Em doenças dermatológicas graves ou extensas, o padrão-ouro terapêutico permanece inalterado. O CBD pode, em alguns casos selecionados, integrar um plano terapêutico mais amplo, sempre baseado na gravidade do quadro, na evidência científica disponível e no acompanhamento médico.

Como o CBD costuma ser utilizado na dermatologia?

Na prática, os protocolos descritos na literatura utilizam predominantemente o CBD tópico, em formulações como cremes, géis, loções ou pomadas. A qualidade da formulação é um fator crítico, já que estabilidade, penetração cutânea e biodisponibilidade influenciam diretamente os resultados.

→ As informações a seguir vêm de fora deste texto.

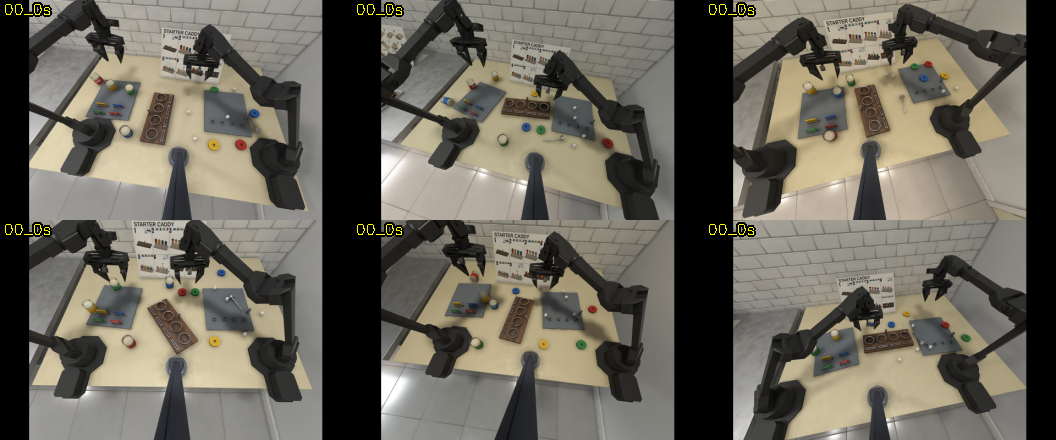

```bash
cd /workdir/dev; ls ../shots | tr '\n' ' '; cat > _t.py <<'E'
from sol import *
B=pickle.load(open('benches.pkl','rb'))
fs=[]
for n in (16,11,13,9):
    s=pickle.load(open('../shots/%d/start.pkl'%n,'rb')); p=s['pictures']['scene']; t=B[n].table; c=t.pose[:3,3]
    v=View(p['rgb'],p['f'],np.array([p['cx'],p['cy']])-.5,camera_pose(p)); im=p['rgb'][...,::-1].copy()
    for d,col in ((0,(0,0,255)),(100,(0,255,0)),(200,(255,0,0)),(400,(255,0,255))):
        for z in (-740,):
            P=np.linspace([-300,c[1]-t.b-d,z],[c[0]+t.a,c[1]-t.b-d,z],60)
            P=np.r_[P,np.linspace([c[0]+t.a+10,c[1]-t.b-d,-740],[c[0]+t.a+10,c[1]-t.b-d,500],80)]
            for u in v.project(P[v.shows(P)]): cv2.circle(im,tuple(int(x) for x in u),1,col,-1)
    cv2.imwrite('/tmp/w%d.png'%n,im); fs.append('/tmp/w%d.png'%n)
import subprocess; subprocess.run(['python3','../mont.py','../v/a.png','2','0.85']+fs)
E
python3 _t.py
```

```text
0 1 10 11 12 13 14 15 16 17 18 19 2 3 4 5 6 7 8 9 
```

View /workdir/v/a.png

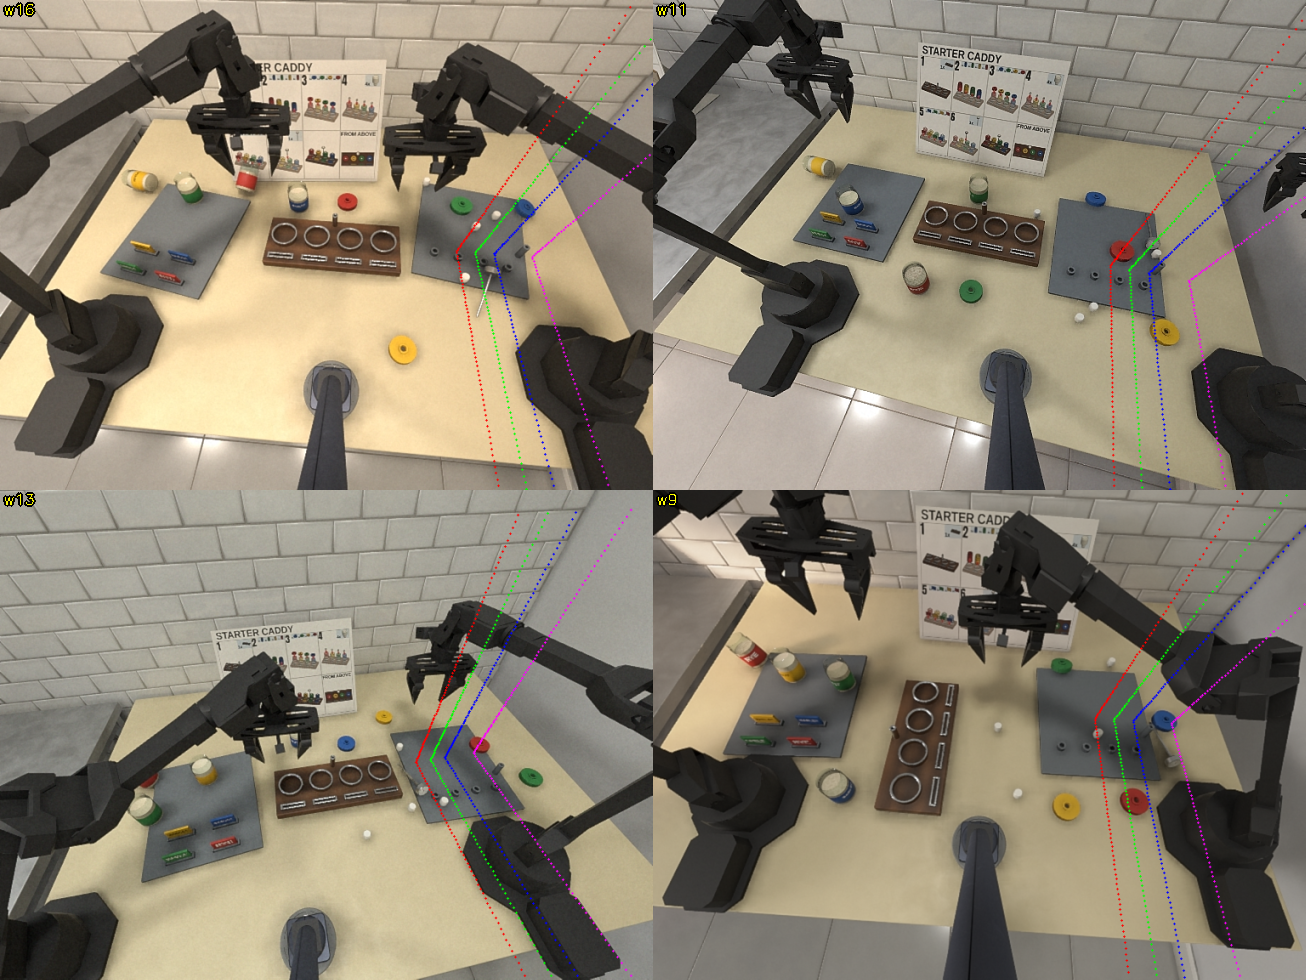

“Tecnologias como nanoemulsões e hidrogéis têm sido estudadas para melhorar a entrega cutânea do CBD”, explica a dermatologista. Em situações específicas, como pruridos sistêmicos ou quadros associados à dor e ansiedade, a via oral pode ser considerada, mas exige cautela redobrada devido à absorção sistêmica e às possíveis interações medicamentosas.

Benefícios relatados e perfil de segurança

Entre os benefícios mais frequentemente relatados pelos pacientes estão alívio do prurido, redução da vermelhidão, sensação de conforto cutâneo e melhora da hidratação. Em alguns casos, a redução do prurido noturno impacta positivamente o sono.

Do ponto de vista da segurança, o CBD tópico é geralmente bem tolerado. Reações adversas costumam estar relacionadas aos excipientes das formulações, e não ao CBD em si. O maior risco, segundo a especialista, está na procedência dos produtos. “Produtos sem laudos confiáveis podem conter contaminantes ou traços de THC acima do permitido”, alerta.

Por isso, a recomendação é evitar produtos sem certificação laboratorial e não utilizar CBD em gestantes, lactantes ou em lesões suspeitas sem avaliação médica.

Dezembro Laranja: um alerta necessário

No contexto do Dezembro Laranja, campanha de prevenção ao câncer de pele, a Dra. Juliana Bogado reforça um ponto fundamental: o CBD não previne nem trata câncer de pele.

“Protetor solar, fotoproteção adequada e consultas regulares ao dermatologista continuam sendo as principais estratégias de prevenção. Nenhum cosmético, incluindo produtos com CBD, deve ser aplicado sobre lesões suspeitas sem diagnóstico médico”, enfatiza.

O avanço da pesquisa em canabinoides na dermatologia é promissor, mas deve caminhar lado a lado com evidência científica de qualidade, regulação clara e uso responsável. Informação, nesse contexto, é sempre a melhor forma de cuidado.